チロシンキナーゼ型受容体

チロシンキナーゼ型受容体は増殖因子(成長因子:GF)の受容体です。ただ、成長因子の中でTGF-βだけは、セリン-スレオニンキナーゼ型受容体であるので、例外として ここには含めません。

ところで、前項で述べた「タンパク質はリン酸化されることで活性化され、脱リン酸化されることで不活性化される」ということは覚えていただけているでしょうか??

チロシンキナーゼ(PTK:protein tyrosine kinase)はタンパク質のリン酸化されうるアミノ酸(セリン、スレオニン、チロシン)の中のチロシンをリン酸化する酵素 であり、このチロシンキナーゼ活性を持つ受容体のことをチロシンキナーゼ受容体と呼びます。

この受容体はチロシンをリン酸化することで、標的タンパク質を活性化することが目的なのですが、自分(チロシンキナーゼ型受容体自身)もリン酸化されないと活性化されない ため、GFが受容体に結合しただけでは自身のリン酸化は起こらず、シグナル伝達はまったく進んでいきません。

自身活性化のために必要なこと、それは・・・「二量体化」です。 つまり、お互い自分をリン酸化したいとおもっているPTK型受容体が2つ寄り添って、互いに相手をリン酸化してあげることで活性化させるということです。

シグナル伝達というのは二量体化によって進行するパターンがほとんどで、アトピー性皮膚炎でよく知られるIgEの受容体(FcεRI)も抗原を介して隣の受容体同士で架橋して凝集することで 肥満細胞、好塩基球などの脱顆粒が起こります(PDGFは二量体分子、EGFは二価の分子により多量体化する)。

受容体のリン酸化が起こると、リン酸化されたチロシンを認識する、SH2(src homology 2)ドメインを持つタンパク質が結合します。

SH2ドメインを持つタンパク質はたくさんあって、このリン酸化部位には、どのタンパク質であってもSH2ドメインを持っていさえすれば結合できるので、実にたくさんの ルートでシグナル伝達が進行することになります。

リン酸化されたチロシンとSH2は鍵と鍵穴の関係があることを覚えておきましょう。

以下にSH2ドメインを持つタンパク質のいくつかをまとめてみました。

分類 タンパク質名 シグナル
アダプター分子 Grb2  
SHP-2  
PI3K  
ドッキングタンパク質 IRS インスリン
Dok インスリン
P130cas 細胞骨格
Shc 細胞増殖
SLP-76 T細胞活性化
LAT T細胞活性化

SH2ドメインをもつタンパク質は、それ自身が転写因子として作用することはなく、別のタンパク質を活性化するアダプタータンパク質として作用します。

アダプター分子は1つのリン酸化部位に対して1つのタンパク質を仲介する作用を示しますが、ドッキングタンパク質は、ハブのように、1つのリン酸化部位に対して複数の タンパク質を仲介することが出来ます。

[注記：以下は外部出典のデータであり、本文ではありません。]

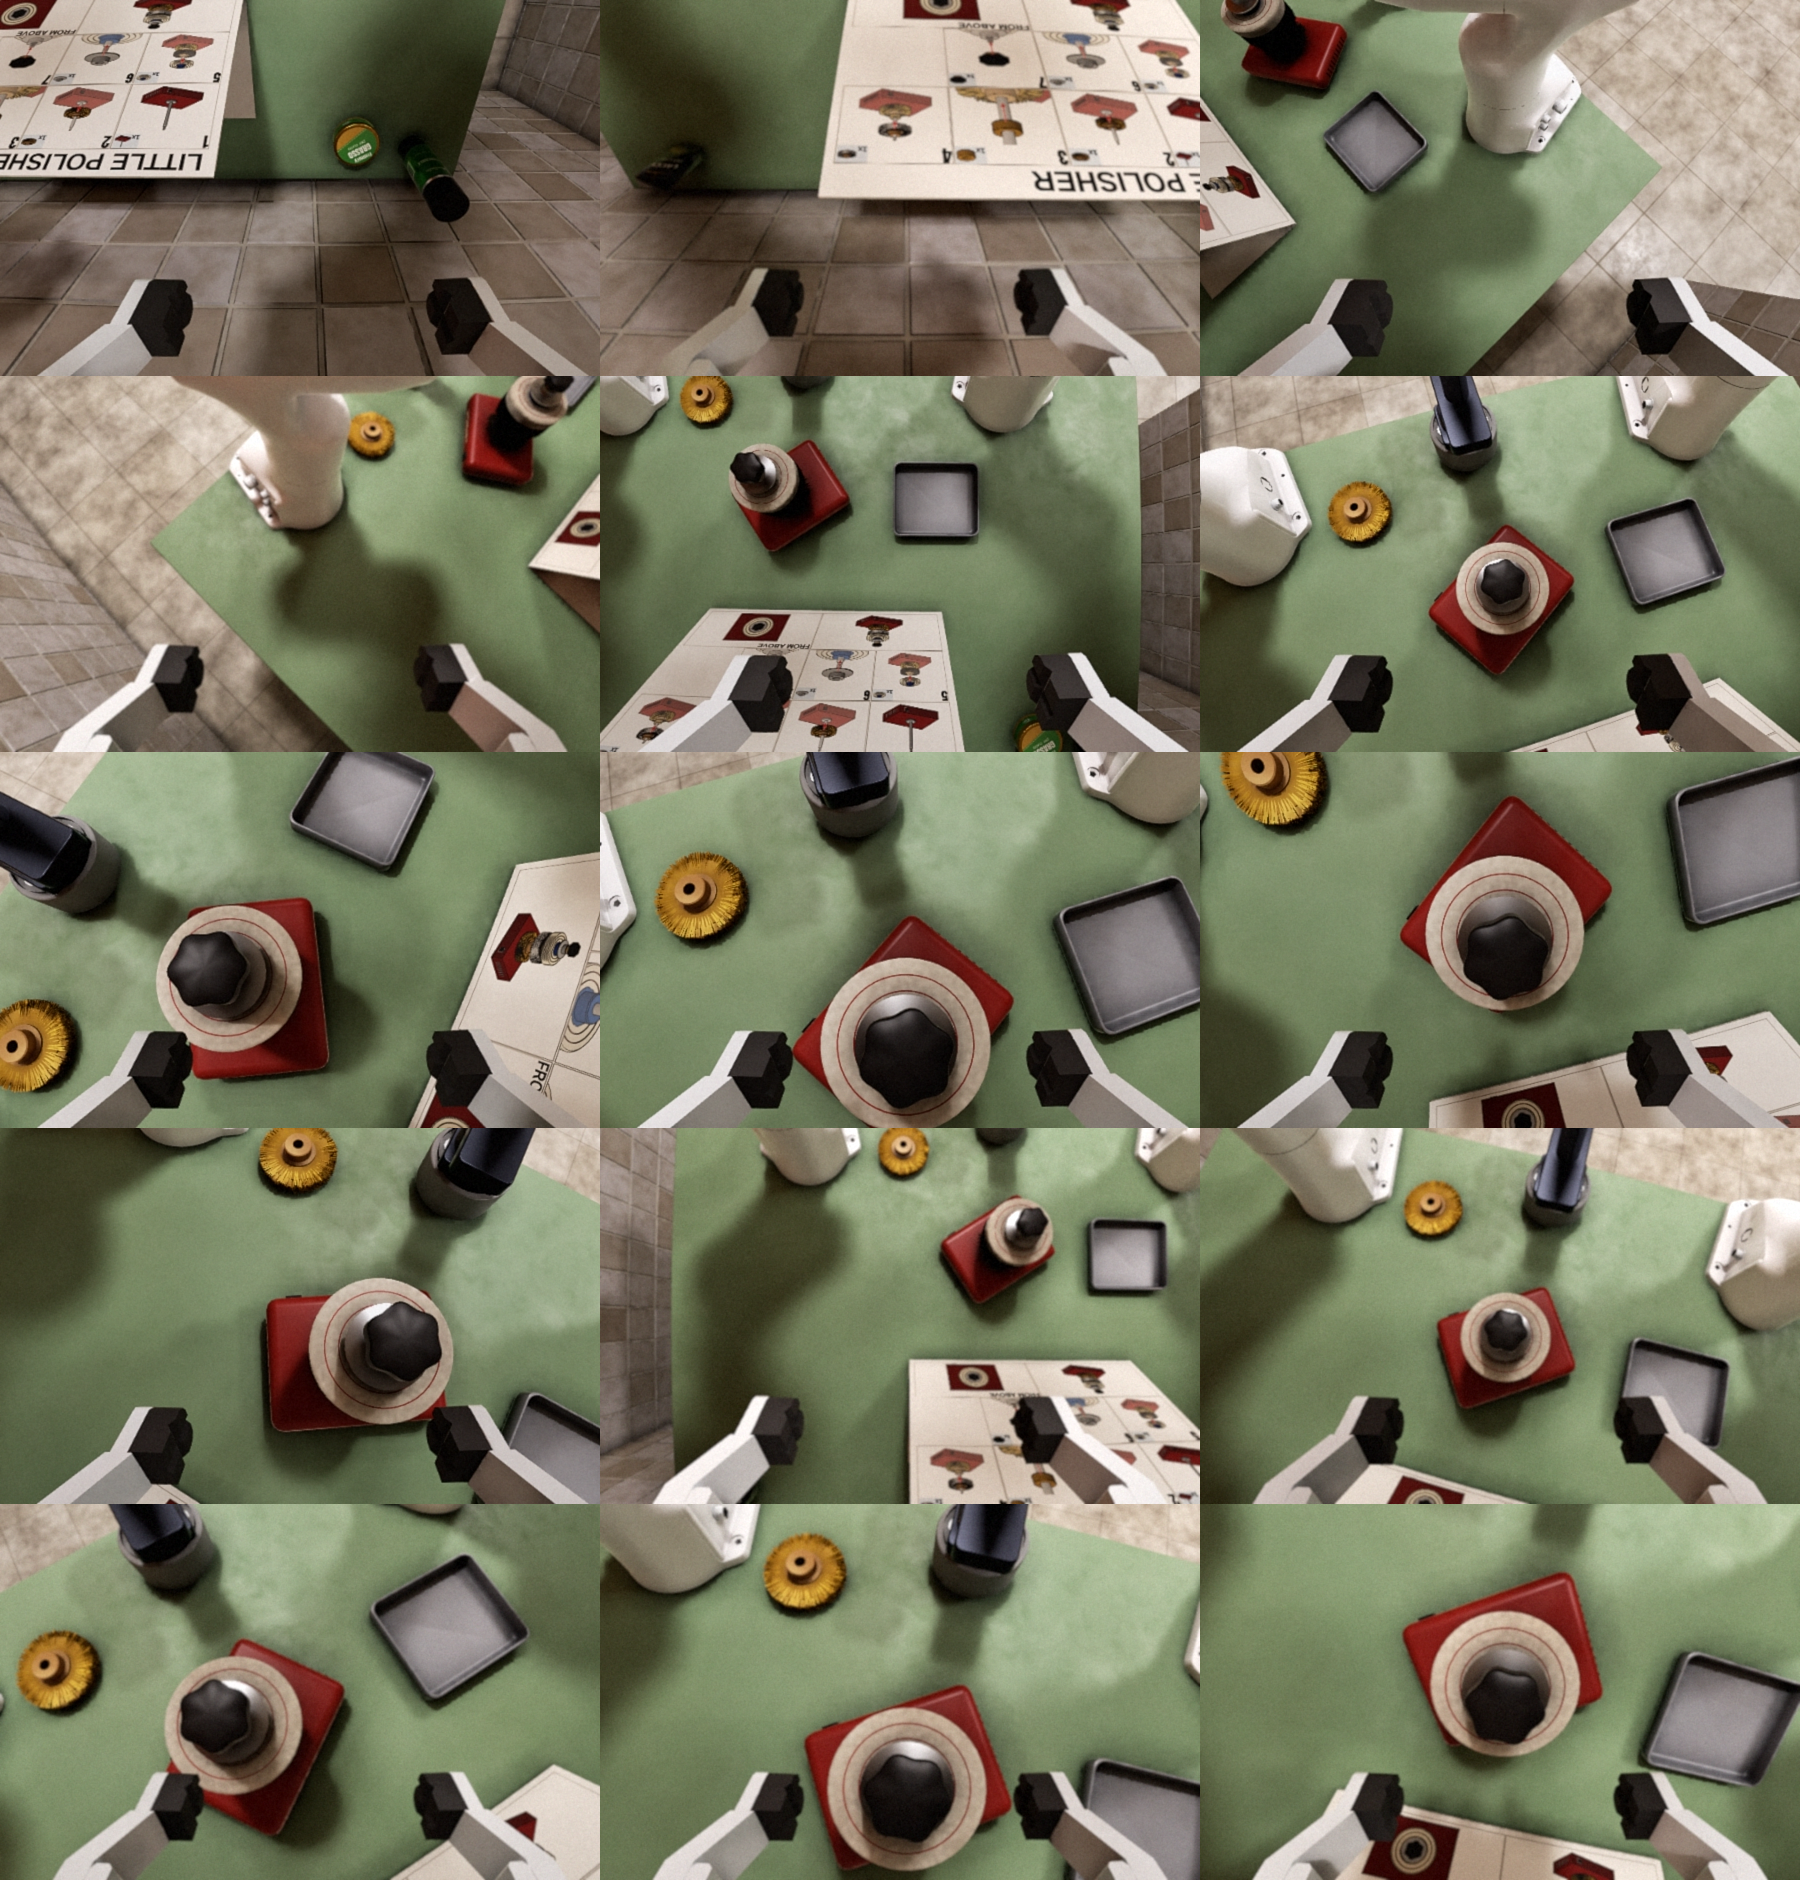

Grb2はSH2ドメインのほかに、SH3ドメインというものも持っています。このSH3ドメインは、タンパク質のプロリンリッチな部分に結合することが出来るドメインで、上図では SOSというタンパク質のプロリンの繰り返し配列部位に結合しています。

SOSはGEFとしての作用を持つタンパク質であり、不活性化されているGDP-Rasを活性型のGTP-Rasに変換して、最終的にMAPKカスケードを進行させます。

また、LATをはじめとしたドッキングタンパク質は、たくさんのチロシン残基を持つため、自身がリン酸化されると、SH2ドメインを持つタンパク質をたくさん結合することが出来ます。

このようにバトンリレーのごとく一連の反応が起こると共に、その一つ一つのシグナルがお互いにクロストークしあって、転写因子が活性化し、目的のタンパク質(アトピーならIL-4,5などのサイトカイン とか)が合成されます。

これより下層の反応は改めてMAPKカスケードの項で述べることにします。